Ron White more interested in swilling than shilling
Comedian Ron White, exhaling cigar smoke, says it's understandable why a lot of corporations don't offer him endorsement deals.
Executives don't go looking for spokesmen by saying: "We were hoping for an overweight alcoholic that smokes and cusses. Do we have one of those? Let's call Ron and see if he's free," White jokes.
That's funny. But in reality, he's been offered "all kinds of endorsement deals from fruitcakes to wing nuts," he says.
White, 54, turns them down. He doesn't want to sell out.
"I'm not willing to drag my fans down a road I don't believe in. That's just my one little principle. I've only got one, and that's it," he says in his manly Texas drawl.
The closest he gets to endorsing anything is that cigar in his mouth. Swiss cigar maker Davidoff mails him boxes of Zino Davidoff Platinum Z-class stogies.
The boxes come with his face on them. The cigar band bears his signature. White helped pick the blend.
But Davidoff doesn't sell the Ron White Edition of Zino Davidoff to the public. His only task is to smoke the hell out of them.
"I do that with great pride," he says.
And if you're wondering what that Scotch is in his glass, it's Famous Grouse's Black Grouse, a smoky blend with hints of cocoa and spice.
He and his son Marshall (the son he calls "Tater Tot" onstage) got "addicted" to Black Grouse when they went to Scotland's Turnberry golf resort.
It's a hard Scotch to find, but "worth the search," he says without getting a penny to say so.
White still loves golf. He's a 14 handicap. He shot an 84 the last time he played the challenging Shadow Creek course in Vegas. He always starts sober at the first tee.
"That's the goal to begin with. But if I play poorly, I have a tendency to shift over to the weed-and-alcohol plan. I play just about the same on that."

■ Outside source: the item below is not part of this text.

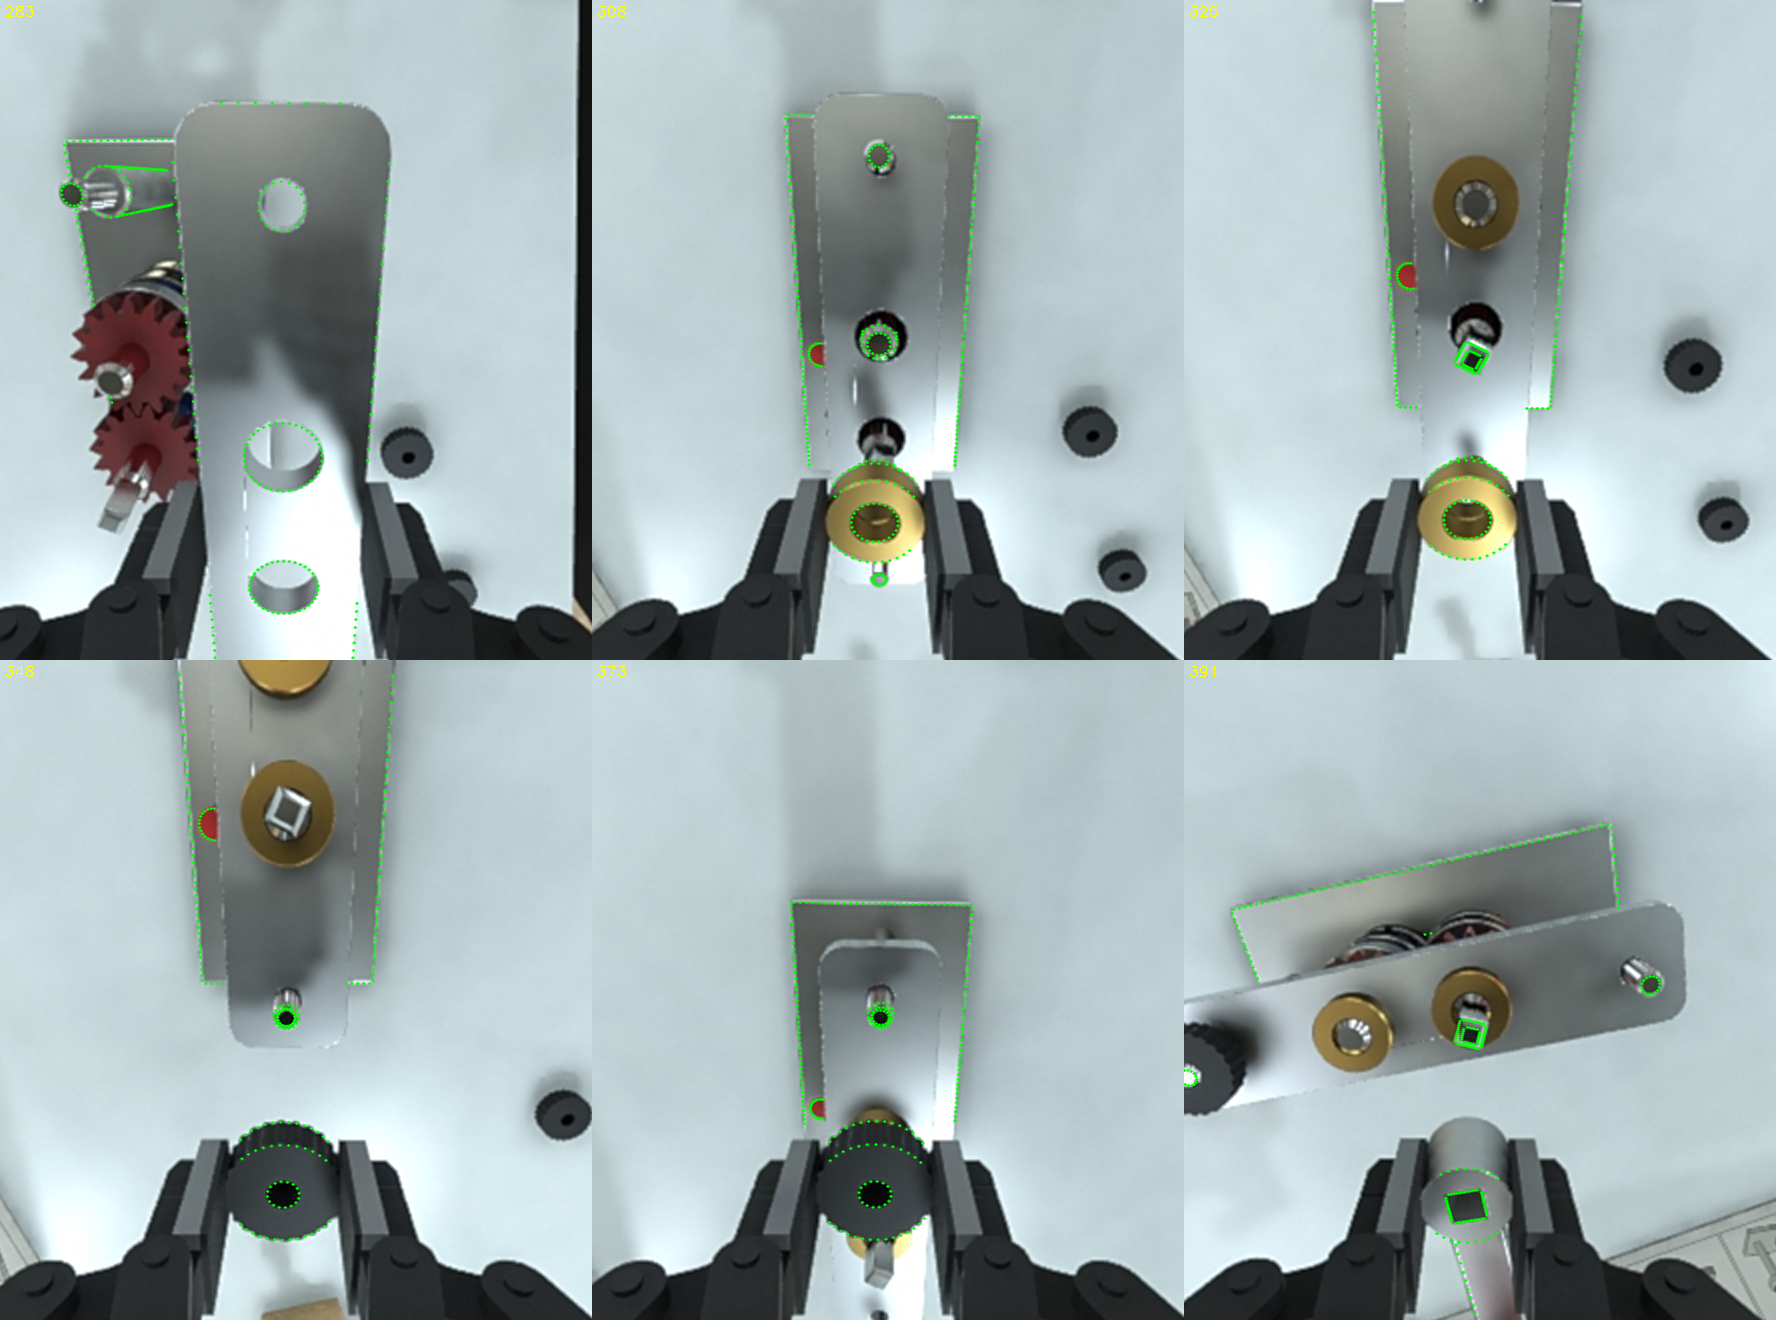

If you go see White on Friday and Saturday at The Mirage -- where tickets have sold out for 40 straight shows -- you'll hear him do "pretty extreme" jokes about Tiger Woods.
In a bit of serendipity, he ran into Woods on a golf course one day and finally got Woods' reaction to his routine.
"He had seen it and said it was hilarious. So I'm like: Good, he's not gonna hit me," White says. "He was extremely nice and engaging."
In another routine onstage, White tells a funny story about losing a tooth at Bare topless pool. I won't spoil the joke but it's a true story.
As usual when they come to Vegas in the warm months, he and his wife, Margo Rey, went to Shadow Creek and then to Bare.
"Margo, my wife, likes to go to the nekkid pool," he says.
They "slammed a couple of bottles of champagne," he says. "It was for some reason to party big time, out of control."
Then he slipped on something.
"I broke a tooth off at the gum line four hours before the show. It looked a little unprofessional," he says.
This Friday and Saturday, White and Rey will again both be performing at The Mirage.
She's a 4½-octave, opera-trained singer-songwriter who sings jazz pop and can do vocals in six languages.
"I'll do my show at 10. Then she'll do her show at 12" at B.B. King's Blues Club, he says.
"When I hear her sing at full voice, it makes me cry," White admits in a Scotchy cigar voice.
"After people see her show, I get to spend the next hour hearing people saying, 'Well, we really liked you, but now we think you're a pimple on a fat man's ass.' "
A poster for Rey's B.B. King performances features a quote from White, saying, "Margo creates the sexiest music on the planet."
So you could argue he does endorse one thing -- his wife. But since she takes him to naked pools, she has earned it as clearly one of the great wives of America.